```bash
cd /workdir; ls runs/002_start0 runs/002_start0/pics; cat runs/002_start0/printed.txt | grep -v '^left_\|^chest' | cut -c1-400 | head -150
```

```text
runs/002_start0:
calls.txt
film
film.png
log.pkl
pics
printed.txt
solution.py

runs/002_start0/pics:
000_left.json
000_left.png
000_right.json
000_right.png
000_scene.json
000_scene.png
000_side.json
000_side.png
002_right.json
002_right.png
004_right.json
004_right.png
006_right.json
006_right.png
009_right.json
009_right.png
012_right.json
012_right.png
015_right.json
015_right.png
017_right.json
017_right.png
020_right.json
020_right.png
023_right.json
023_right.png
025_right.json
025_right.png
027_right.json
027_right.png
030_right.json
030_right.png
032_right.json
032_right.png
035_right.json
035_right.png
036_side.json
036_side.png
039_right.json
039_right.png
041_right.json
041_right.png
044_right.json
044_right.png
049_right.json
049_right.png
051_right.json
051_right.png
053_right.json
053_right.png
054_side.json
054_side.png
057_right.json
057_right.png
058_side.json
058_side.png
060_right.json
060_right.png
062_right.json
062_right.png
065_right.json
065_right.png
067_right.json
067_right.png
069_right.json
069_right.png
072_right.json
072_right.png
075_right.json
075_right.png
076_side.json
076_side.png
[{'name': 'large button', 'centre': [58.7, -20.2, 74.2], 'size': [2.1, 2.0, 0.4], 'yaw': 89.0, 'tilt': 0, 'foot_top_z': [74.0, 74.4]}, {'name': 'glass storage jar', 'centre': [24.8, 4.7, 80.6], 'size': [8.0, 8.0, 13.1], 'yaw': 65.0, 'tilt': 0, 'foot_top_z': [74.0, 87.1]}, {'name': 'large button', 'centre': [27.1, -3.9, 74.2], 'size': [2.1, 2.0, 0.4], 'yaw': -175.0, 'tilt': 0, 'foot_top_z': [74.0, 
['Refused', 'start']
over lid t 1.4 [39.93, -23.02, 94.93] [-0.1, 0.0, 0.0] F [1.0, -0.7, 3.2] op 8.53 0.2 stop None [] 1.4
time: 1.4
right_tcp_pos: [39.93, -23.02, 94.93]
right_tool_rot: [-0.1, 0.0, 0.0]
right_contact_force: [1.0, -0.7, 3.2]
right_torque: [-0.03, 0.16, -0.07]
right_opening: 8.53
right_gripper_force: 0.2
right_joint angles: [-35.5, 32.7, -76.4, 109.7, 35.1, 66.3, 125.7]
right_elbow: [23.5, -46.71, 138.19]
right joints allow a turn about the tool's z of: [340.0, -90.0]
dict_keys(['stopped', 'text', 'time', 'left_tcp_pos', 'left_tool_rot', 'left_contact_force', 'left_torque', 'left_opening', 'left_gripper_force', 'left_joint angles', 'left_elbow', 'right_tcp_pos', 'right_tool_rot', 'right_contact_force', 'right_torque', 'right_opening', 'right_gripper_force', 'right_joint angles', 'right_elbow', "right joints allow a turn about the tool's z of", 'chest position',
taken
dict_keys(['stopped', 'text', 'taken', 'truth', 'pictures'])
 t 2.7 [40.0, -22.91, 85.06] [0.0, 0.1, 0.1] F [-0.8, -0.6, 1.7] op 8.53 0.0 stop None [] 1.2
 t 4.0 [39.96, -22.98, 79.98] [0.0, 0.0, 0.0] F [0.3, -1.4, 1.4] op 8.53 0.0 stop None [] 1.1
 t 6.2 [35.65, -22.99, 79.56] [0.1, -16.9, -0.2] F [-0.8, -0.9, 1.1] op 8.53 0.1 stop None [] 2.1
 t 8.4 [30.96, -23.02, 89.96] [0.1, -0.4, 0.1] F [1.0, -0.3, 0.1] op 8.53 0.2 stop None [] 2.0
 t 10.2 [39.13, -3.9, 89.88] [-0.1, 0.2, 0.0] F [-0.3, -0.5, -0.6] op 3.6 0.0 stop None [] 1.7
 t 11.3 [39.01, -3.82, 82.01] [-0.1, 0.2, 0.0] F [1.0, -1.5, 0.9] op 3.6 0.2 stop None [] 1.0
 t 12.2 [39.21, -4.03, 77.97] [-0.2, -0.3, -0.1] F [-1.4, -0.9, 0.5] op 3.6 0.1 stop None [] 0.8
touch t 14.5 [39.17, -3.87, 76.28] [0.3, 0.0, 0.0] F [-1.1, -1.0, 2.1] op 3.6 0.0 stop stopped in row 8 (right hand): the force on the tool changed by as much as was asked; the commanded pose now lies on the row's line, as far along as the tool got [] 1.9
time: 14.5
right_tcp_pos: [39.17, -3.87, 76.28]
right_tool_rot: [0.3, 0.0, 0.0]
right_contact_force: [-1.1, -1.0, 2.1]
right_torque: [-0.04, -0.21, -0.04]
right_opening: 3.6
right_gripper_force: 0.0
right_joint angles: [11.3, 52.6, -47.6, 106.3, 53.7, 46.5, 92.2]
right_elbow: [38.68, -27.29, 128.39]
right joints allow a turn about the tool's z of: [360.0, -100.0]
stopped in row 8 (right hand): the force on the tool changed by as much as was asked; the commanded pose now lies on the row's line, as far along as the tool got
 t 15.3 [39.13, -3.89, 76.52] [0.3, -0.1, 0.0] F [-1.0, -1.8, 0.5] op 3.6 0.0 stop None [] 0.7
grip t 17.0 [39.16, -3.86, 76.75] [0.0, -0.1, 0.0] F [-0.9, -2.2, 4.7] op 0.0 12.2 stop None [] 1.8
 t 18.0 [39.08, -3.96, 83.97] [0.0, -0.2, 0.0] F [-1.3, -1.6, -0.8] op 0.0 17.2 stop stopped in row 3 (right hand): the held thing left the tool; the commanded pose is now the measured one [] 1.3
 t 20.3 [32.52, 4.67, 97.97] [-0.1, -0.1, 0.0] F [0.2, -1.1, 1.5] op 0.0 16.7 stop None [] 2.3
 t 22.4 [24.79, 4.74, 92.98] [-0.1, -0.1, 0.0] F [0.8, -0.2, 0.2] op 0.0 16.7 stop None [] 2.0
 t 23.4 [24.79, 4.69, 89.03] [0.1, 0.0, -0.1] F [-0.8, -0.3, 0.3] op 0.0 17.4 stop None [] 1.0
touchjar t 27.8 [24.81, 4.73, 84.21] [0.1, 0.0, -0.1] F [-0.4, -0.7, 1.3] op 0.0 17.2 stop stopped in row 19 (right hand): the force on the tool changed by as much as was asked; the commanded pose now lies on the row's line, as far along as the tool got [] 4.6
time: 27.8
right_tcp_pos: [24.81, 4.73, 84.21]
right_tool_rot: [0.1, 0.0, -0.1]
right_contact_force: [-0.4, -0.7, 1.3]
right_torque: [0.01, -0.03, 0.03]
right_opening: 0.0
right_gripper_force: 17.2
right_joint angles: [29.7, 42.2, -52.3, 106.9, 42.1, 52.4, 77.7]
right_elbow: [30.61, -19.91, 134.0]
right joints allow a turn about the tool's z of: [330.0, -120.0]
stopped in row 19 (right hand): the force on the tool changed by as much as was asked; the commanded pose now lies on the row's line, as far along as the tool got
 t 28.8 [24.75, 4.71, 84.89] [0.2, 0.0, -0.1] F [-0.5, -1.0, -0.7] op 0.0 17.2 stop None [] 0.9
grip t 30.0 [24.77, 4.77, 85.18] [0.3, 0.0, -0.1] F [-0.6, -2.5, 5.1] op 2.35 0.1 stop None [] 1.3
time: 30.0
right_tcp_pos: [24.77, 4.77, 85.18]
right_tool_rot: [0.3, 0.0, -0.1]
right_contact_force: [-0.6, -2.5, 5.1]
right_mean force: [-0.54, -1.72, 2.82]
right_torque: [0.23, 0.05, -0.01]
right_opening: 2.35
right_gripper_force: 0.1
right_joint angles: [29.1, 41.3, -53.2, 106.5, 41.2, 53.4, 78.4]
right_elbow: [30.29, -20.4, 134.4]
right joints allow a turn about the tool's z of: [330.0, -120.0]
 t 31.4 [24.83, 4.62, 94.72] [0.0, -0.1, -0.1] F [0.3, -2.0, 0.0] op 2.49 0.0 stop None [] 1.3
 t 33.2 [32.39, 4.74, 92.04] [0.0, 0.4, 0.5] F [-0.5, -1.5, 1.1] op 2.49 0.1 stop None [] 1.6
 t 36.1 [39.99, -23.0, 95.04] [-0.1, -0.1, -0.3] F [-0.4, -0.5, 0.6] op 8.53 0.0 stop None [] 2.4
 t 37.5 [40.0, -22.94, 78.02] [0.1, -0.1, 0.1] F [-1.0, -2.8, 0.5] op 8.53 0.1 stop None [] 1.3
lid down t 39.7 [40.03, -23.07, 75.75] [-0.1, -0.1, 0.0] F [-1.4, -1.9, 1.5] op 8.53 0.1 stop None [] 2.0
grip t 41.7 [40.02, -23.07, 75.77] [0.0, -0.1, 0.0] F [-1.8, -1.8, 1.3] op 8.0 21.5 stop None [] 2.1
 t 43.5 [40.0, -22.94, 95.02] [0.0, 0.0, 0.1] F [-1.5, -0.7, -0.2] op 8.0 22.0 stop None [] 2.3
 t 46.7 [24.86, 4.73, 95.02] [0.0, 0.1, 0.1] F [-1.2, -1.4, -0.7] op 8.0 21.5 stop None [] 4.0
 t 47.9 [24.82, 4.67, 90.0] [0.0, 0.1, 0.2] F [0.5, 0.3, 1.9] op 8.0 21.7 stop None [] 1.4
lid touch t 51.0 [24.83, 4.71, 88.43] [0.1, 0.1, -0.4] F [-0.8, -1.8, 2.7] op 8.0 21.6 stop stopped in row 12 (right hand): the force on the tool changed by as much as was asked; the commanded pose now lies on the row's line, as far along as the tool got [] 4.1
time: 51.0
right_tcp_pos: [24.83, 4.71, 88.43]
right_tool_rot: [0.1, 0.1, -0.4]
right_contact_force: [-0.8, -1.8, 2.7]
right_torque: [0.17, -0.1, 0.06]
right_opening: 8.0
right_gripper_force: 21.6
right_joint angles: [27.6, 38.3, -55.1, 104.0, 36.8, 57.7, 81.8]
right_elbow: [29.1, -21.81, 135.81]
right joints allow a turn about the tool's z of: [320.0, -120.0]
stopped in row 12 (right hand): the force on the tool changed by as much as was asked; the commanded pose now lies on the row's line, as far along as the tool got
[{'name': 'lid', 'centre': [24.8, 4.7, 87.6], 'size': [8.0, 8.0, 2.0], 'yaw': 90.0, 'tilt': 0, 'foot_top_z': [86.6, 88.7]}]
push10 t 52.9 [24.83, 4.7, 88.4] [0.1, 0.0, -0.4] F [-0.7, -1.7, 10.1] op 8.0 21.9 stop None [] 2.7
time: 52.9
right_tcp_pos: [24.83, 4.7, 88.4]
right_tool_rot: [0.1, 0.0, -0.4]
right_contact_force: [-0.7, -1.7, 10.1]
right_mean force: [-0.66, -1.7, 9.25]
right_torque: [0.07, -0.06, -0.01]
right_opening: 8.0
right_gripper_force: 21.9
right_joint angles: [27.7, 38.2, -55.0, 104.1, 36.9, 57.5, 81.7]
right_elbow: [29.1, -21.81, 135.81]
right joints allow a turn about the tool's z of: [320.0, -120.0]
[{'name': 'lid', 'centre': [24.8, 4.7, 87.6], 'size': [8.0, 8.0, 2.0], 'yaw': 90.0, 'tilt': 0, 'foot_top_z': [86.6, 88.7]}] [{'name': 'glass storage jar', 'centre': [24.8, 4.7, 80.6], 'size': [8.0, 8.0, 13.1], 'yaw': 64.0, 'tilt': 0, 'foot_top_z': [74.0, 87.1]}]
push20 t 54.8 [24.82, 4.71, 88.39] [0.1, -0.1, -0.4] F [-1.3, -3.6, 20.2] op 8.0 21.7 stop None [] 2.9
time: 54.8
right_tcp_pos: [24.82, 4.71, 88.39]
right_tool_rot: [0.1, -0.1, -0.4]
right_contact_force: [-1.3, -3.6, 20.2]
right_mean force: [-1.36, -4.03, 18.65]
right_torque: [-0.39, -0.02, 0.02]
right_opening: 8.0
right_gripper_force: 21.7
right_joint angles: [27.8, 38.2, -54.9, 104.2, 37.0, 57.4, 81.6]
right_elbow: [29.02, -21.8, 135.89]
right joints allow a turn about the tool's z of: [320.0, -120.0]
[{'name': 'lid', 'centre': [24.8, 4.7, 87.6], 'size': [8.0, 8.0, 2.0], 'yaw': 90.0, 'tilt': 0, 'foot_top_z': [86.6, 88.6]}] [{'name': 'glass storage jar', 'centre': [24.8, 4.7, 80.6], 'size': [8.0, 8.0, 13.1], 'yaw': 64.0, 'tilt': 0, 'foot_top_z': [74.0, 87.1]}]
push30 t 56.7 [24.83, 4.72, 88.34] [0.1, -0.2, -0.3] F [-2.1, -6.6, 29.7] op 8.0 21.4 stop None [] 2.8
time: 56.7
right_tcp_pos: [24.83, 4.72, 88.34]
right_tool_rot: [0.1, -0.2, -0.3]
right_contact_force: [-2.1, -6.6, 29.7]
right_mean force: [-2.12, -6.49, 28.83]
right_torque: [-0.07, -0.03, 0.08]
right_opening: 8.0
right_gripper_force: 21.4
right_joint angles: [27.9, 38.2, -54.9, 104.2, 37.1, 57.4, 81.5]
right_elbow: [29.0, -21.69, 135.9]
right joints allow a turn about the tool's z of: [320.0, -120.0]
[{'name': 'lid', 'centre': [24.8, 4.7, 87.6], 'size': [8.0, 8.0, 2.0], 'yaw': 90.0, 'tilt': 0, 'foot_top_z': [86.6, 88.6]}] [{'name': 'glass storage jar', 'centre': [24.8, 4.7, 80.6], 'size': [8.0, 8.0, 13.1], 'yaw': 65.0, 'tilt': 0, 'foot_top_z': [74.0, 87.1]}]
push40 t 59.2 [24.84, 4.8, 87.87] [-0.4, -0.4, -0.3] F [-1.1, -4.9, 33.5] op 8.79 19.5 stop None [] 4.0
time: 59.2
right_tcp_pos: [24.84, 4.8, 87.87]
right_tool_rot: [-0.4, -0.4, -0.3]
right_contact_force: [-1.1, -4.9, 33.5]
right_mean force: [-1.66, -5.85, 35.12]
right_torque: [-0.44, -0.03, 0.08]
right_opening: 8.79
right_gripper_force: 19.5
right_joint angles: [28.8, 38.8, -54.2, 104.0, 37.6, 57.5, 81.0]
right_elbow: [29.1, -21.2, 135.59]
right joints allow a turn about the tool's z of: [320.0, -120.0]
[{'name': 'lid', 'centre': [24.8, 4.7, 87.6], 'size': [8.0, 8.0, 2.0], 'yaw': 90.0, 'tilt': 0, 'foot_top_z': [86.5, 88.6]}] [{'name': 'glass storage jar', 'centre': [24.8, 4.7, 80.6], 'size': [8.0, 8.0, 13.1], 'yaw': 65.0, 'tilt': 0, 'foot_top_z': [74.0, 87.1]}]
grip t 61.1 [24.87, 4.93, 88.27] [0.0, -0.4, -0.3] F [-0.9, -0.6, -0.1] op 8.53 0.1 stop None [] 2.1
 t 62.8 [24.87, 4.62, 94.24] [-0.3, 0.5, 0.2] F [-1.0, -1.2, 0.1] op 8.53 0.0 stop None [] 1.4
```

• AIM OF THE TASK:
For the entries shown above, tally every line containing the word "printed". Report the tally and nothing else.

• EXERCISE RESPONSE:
2